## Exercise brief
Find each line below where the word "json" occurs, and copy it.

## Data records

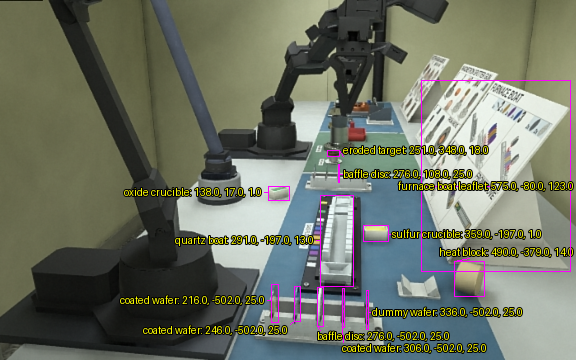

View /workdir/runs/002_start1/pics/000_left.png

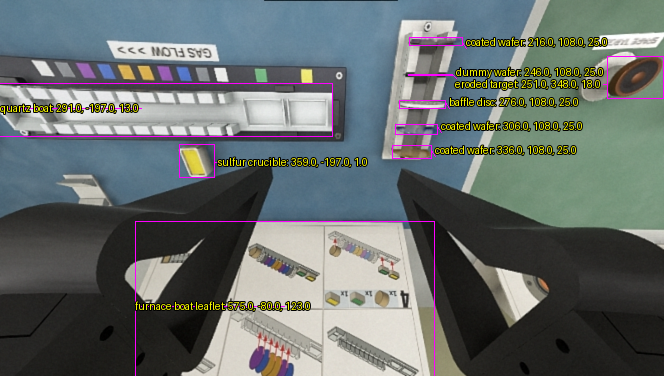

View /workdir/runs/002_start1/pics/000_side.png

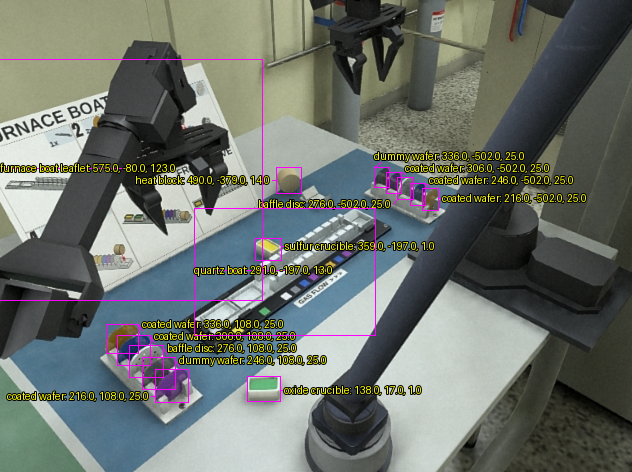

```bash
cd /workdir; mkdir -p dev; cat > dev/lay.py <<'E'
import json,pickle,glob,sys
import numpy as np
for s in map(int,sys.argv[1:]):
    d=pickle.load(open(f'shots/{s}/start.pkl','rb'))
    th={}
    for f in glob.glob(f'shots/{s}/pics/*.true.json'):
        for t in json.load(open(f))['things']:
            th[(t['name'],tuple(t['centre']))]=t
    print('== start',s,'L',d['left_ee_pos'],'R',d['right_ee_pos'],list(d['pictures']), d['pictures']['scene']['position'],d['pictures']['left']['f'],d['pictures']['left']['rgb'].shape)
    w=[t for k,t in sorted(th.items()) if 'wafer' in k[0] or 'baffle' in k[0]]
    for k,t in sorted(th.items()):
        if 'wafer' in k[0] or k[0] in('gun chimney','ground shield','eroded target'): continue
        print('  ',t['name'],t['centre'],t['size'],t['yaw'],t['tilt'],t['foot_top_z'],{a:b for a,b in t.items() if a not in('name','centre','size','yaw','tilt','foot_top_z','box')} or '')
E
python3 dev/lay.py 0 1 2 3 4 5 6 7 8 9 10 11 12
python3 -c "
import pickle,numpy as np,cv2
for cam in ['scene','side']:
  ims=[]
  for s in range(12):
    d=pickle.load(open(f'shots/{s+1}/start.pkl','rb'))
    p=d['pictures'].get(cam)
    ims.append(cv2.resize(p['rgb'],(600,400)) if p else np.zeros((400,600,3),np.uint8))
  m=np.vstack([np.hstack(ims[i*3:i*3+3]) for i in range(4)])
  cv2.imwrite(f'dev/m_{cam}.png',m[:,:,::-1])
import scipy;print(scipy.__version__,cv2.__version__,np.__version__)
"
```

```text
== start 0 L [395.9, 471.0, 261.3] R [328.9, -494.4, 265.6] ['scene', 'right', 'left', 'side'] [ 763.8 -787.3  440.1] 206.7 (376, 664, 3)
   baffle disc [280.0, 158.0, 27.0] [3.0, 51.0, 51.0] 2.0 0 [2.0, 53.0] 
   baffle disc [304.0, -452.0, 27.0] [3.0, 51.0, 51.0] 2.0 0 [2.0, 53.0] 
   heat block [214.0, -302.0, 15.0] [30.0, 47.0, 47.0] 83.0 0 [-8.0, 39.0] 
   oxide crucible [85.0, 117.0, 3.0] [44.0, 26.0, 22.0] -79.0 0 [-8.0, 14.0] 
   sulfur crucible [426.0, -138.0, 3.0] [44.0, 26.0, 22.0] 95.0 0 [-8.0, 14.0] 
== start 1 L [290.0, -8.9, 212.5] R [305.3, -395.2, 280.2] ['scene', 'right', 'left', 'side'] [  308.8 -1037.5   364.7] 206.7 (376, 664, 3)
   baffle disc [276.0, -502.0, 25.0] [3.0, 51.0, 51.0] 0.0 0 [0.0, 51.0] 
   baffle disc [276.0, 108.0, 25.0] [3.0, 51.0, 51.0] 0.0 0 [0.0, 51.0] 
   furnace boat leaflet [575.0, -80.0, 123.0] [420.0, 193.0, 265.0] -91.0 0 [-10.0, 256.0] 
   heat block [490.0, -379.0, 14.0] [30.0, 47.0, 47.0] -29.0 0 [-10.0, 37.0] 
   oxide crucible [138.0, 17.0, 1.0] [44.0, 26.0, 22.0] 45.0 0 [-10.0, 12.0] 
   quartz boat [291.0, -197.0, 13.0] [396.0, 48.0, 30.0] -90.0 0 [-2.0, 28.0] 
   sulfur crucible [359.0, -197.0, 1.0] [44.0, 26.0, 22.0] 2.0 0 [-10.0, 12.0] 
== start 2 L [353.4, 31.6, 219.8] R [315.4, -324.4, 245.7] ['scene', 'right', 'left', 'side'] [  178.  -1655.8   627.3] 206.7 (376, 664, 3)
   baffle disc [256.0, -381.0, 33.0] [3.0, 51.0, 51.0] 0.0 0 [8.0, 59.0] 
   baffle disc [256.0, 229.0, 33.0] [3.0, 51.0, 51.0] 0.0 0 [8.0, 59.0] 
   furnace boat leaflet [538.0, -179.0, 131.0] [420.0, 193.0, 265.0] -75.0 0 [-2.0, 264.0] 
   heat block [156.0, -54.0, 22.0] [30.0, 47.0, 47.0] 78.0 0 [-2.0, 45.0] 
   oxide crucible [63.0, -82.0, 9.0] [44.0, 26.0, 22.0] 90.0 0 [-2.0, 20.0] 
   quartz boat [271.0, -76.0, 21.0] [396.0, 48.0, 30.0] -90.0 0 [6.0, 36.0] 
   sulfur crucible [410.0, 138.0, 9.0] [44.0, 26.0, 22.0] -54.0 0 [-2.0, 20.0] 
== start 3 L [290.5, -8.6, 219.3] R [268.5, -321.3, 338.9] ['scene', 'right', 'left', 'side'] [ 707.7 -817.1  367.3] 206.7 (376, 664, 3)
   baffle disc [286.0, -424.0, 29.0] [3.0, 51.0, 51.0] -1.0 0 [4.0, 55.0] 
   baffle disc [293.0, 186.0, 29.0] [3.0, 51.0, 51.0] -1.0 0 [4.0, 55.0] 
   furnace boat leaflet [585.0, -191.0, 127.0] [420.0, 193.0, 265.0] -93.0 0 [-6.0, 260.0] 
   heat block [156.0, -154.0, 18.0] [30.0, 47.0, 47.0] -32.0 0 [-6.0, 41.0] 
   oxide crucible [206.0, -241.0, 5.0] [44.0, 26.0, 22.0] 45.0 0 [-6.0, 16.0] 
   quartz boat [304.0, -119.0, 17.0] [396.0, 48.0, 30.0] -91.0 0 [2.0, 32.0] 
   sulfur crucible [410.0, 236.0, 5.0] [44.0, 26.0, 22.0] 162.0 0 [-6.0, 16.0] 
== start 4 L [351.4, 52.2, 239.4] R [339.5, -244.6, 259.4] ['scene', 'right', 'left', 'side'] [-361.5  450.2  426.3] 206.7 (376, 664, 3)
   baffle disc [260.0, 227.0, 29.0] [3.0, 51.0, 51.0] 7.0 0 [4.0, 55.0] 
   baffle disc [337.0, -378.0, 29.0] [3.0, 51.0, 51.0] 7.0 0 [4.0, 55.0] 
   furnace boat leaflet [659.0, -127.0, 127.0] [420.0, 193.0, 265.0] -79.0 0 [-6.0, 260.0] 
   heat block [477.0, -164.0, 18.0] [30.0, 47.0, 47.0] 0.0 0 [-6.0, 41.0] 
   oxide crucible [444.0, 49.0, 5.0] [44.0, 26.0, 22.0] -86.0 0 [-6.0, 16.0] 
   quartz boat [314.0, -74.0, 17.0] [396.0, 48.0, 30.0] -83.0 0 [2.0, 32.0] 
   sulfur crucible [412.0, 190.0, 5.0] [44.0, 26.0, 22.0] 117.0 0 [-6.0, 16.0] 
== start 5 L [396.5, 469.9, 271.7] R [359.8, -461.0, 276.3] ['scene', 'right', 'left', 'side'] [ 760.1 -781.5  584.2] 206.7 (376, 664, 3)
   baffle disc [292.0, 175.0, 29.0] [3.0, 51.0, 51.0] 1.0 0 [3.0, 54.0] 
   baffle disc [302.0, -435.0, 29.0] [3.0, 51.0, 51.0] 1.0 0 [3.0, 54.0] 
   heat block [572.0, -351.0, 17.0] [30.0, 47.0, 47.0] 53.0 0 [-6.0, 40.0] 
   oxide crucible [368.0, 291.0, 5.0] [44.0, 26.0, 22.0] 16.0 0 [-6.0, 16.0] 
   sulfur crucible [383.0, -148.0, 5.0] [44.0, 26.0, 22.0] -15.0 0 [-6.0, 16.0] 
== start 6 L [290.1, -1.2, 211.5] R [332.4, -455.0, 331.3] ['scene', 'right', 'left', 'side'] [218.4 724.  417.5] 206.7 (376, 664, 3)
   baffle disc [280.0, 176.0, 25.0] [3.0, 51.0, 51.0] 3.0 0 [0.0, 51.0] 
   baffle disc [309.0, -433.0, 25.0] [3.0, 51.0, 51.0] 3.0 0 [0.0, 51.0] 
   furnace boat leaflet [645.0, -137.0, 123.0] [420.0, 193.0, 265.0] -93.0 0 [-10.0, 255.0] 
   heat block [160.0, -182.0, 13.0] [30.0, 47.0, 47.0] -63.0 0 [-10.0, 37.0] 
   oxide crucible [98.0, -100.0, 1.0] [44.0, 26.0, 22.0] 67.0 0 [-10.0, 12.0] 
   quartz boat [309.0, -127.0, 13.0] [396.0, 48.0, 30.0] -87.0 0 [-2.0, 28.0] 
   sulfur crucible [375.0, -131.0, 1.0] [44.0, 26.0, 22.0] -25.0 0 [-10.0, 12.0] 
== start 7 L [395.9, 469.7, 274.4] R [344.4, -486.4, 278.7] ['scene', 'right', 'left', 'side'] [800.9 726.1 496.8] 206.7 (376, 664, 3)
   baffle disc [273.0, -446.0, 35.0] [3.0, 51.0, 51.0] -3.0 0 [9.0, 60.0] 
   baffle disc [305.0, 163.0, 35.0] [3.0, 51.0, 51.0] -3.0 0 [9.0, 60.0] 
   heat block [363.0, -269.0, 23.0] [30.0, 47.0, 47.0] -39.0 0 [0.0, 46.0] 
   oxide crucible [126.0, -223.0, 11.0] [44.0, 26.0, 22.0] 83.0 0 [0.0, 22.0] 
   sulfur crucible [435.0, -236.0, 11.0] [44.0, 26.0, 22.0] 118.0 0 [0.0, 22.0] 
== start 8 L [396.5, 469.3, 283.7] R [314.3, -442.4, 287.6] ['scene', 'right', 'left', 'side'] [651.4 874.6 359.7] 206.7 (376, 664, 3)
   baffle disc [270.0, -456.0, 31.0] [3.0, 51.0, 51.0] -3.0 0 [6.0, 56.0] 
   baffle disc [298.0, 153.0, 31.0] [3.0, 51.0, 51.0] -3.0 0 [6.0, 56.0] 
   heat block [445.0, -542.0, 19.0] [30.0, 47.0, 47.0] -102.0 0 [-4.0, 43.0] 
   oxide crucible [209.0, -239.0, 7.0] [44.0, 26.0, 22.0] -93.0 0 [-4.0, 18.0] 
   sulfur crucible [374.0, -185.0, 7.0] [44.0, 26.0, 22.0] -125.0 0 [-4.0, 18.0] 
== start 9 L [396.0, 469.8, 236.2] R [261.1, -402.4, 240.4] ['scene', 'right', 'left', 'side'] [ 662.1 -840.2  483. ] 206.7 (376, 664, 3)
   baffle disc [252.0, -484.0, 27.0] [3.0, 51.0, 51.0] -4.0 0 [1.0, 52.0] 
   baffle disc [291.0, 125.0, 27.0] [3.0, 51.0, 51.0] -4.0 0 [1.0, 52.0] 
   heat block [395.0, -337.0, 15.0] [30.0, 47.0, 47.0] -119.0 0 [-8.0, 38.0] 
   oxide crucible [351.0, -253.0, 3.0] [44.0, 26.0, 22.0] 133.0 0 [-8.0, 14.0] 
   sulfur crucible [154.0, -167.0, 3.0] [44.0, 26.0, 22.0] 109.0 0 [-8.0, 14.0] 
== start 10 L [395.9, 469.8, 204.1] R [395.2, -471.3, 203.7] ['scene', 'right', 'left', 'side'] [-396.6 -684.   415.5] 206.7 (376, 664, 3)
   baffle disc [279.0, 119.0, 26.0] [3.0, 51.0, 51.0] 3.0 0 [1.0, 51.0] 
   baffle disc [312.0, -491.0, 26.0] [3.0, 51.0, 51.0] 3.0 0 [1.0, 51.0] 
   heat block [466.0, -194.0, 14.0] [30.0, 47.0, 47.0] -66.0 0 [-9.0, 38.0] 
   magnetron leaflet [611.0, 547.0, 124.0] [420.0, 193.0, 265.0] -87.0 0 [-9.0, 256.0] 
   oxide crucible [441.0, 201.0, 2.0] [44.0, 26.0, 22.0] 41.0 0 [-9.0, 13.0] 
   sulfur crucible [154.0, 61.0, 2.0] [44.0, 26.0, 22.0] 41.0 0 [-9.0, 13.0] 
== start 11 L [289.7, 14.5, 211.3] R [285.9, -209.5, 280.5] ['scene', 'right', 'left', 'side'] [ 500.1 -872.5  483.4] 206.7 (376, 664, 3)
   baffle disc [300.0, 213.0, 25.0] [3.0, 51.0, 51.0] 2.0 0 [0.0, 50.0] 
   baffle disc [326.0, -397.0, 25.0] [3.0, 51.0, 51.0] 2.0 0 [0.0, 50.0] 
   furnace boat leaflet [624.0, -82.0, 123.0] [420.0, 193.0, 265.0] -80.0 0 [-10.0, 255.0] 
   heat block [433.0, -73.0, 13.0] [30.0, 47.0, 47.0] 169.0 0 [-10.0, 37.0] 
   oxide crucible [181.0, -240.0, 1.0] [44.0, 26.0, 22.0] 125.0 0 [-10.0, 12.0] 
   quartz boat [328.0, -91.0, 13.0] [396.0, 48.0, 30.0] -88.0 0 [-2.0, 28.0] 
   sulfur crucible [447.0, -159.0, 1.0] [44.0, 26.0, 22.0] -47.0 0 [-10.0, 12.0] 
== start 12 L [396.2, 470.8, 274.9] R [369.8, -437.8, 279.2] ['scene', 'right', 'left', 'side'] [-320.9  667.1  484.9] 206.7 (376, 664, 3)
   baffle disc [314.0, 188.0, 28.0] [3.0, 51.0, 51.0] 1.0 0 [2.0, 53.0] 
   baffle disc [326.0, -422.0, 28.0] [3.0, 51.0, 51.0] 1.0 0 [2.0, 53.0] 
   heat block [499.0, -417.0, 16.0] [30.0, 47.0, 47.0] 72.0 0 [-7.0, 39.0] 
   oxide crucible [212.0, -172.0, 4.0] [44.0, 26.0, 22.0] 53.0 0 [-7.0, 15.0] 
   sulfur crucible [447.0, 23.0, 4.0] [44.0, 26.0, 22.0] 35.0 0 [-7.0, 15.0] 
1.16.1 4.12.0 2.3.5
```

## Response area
import json,pickle,glob,sys
    for f in glob.glob(f'shots/{s}/pics/*.true.json'):
        for t in json.load(open(f))['things']:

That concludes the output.